Conasprella nereis

Scientific classification
- Kingdom: Animalia
- Phylum: Mollusca
- Class: Gastropoda
- Subclass: Caenogastropoda
- Order: Neogastropoda
- Superfamily: Conoidea
- Family: Conidae
- Genus: Conasprella
- Species: C. nereis
- Binomial name: Conasprella nereis (Petuch, 1979)
- Synonyms: Conus nereis Petuch, 1979

= Conasprella nereis =

- Authority: (Petuch, 1979)
- Synonyms: Conus nereis Petuch, 1979

Species of gastropod

Conasprella nereis is a species of sea snail, a marine gastropod mollusk in the family Conidae, the cone snails and their allies.

==Description==
The length of the shell varies between 19 mm and 27 mm. "Shell of Conasprella nereis is thin delicate smooth and glossy, its outline straight-sided and elongate; the shoulder is smooth, sharp and distinctly carinate with a small groove just anterior to the shoulder carina.

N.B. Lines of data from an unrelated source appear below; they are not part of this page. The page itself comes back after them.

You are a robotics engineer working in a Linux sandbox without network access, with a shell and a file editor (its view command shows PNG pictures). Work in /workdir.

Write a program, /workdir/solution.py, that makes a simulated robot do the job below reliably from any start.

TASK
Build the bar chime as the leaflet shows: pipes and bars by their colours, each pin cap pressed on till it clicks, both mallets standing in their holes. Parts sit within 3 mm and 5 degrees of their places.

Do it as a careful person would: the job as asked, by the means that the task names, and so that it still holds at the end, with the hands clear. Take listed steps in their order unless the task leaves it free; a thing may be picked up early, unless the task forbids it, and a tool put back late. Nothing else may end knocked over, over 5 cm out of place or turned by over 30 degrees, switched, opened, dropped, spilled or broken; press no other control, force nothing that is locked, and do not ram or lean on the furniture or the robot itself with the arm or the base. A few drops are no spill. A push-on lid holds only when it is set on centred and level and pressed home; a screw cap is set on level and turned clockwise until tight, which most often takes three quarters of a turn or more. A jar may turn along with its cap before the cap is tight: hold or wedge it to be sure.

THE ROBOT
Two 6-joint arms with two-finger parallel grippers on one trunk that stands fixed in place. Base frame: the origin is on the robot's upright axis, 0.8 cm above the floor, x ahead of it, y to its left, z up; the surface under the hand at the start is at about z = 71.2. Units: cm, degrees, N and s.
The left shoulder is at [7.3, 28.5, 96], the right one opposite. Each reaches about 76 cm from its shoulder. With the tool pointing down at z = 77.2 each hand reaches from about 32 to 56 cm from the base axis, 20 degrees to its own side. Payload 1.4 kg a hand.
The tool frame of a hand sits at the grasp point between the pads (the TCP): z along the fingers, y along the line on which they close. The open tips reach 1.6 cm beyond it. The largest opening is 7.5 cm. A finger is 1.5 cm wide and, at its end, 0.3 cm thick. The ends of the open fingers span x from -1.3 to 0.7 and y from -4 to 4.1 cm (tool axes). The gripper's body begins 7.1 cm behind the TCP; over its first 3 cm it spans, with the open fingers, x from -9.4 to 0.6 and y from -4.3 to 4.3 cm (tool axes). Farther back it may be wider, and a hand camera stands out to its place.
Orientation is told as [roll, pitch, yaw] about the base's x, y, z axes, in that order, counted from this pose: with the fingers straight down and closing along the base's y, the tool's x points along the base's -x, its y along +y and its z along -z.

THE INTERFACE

The anterior one-third of the shell has six to eight wide and deeply incised spiral sulci. Shell colour is pale blue-white with three light brown bands: one just anterior to the shoulder, one at mid-body and one anterior to the mid-body line. Three to four rows of alternating brown and white dashes between brown bands: dashes are rectangular-shaped, giving the shell a checkerboard effect. Spire colour is white with alternating dark brown, crescent-shaped brown flammules, said flammules extending from the suture across the shoulder, on to the body whorl, producing a pattern of alternating white and dark brown dashes along the shoulder carina. The aperture of the shell is pale lilac, and its periostracum is thin, smooth and translucent yellow-brown."
==Distribution==
Locus typicus: "Approximately 250 metres depth off Panglao, Bohol Isl., Philippines."

This marine species occurs off the Philippines and in the Makassar Strait.

==Habitat==
"Like Conus aphrodite and Conus boholensis, Conus nereis is a member of the mud bottom community that borders the Philippine Trenches. It is sympatric with the same gastropods."